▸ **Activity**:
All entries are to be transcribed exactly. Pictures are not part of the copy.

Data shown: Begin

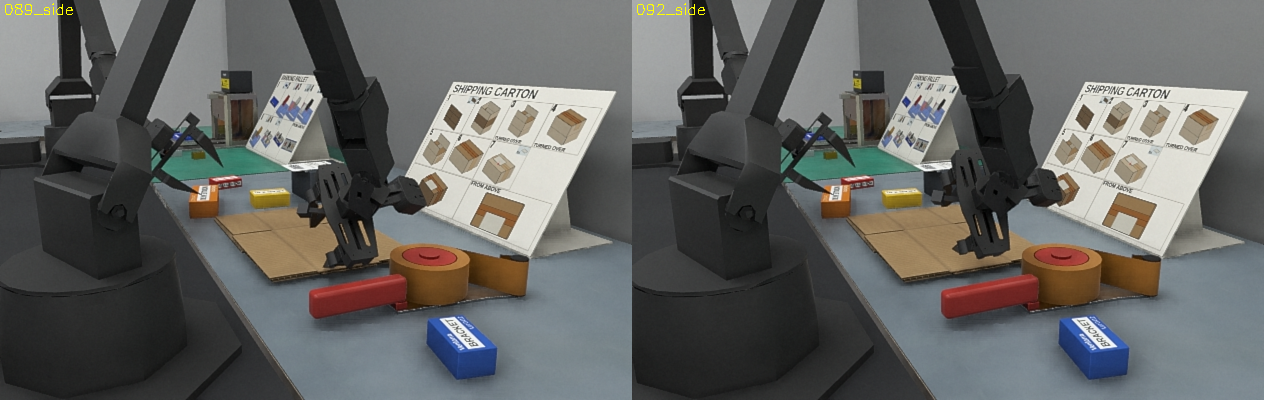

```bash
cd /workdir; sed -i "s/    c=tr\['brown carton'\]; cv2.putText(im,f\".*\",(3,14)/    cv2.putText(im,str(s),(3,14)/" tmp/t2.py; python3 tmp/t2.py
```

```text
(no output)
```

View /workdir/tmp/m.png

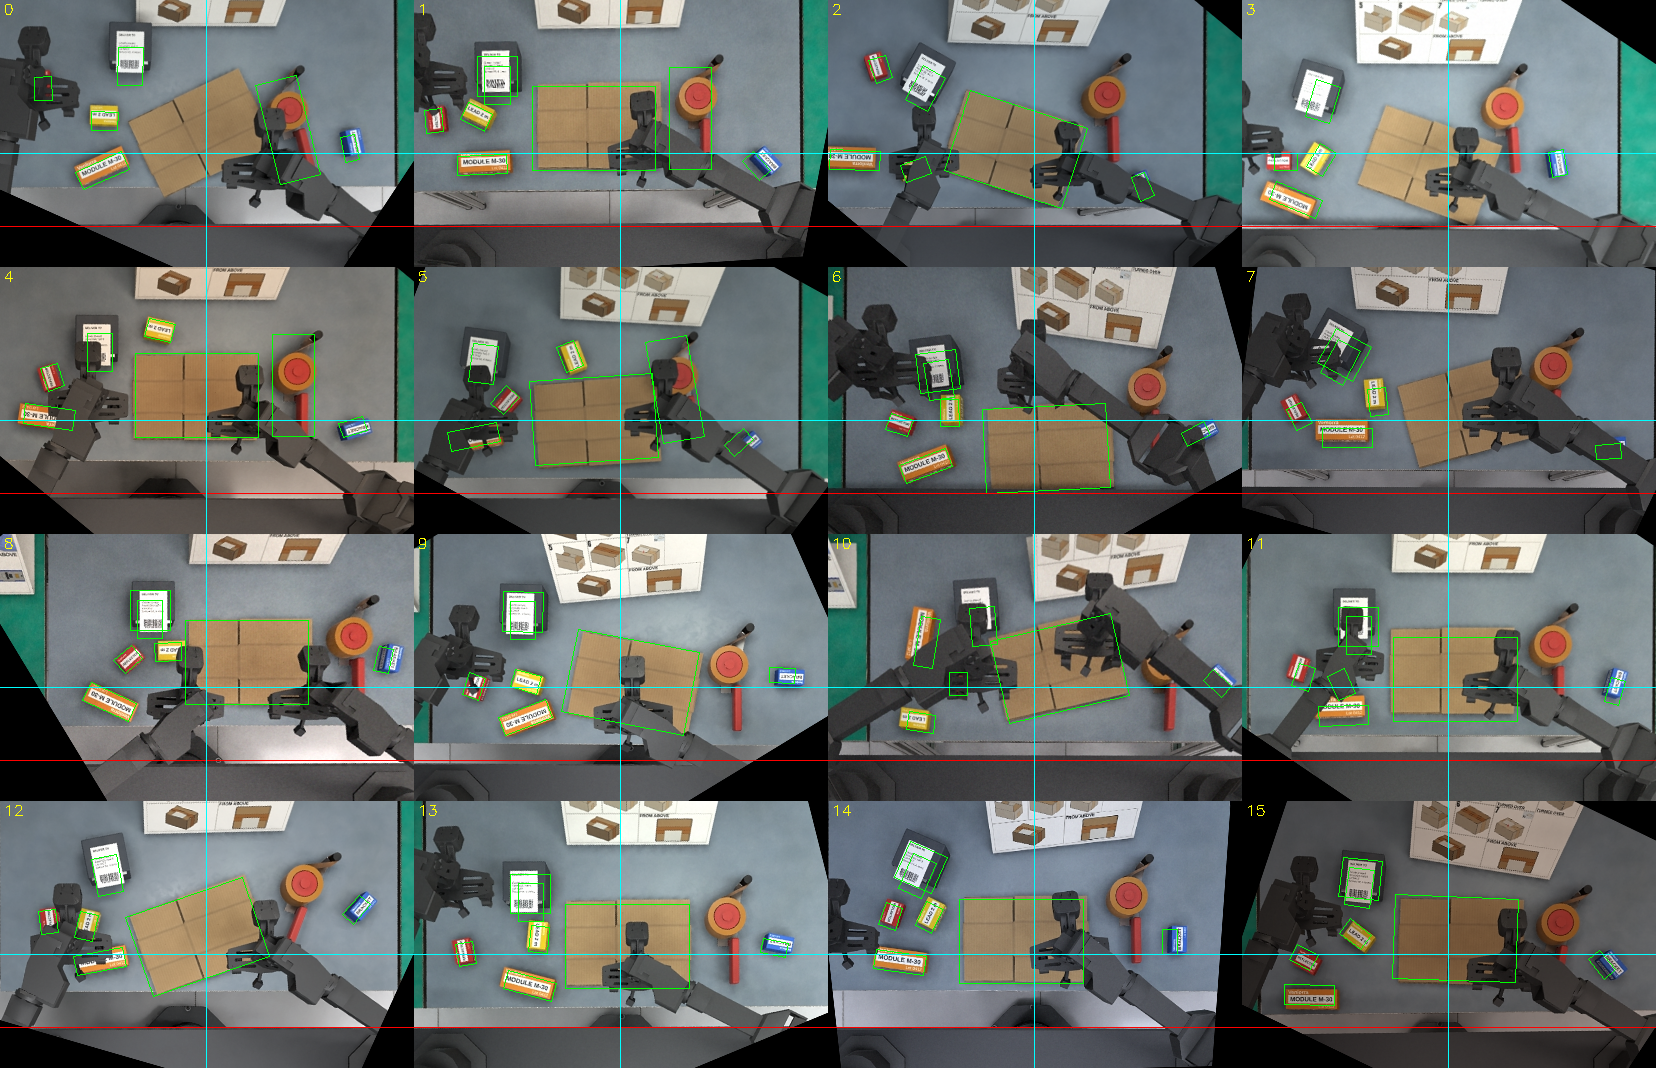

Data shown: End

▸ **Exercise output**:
```bash
cd /workdir; sed -i "s/    c=tr\['brown carton'\]; cv2.putText(im,f\".*\",(3,14)/    cv2.putText(im,str(s),(3,14)/" tmp/t2.py; python3 tmp/t2.py
```

```text
(no output)
```

View /workdir/tmp/m.png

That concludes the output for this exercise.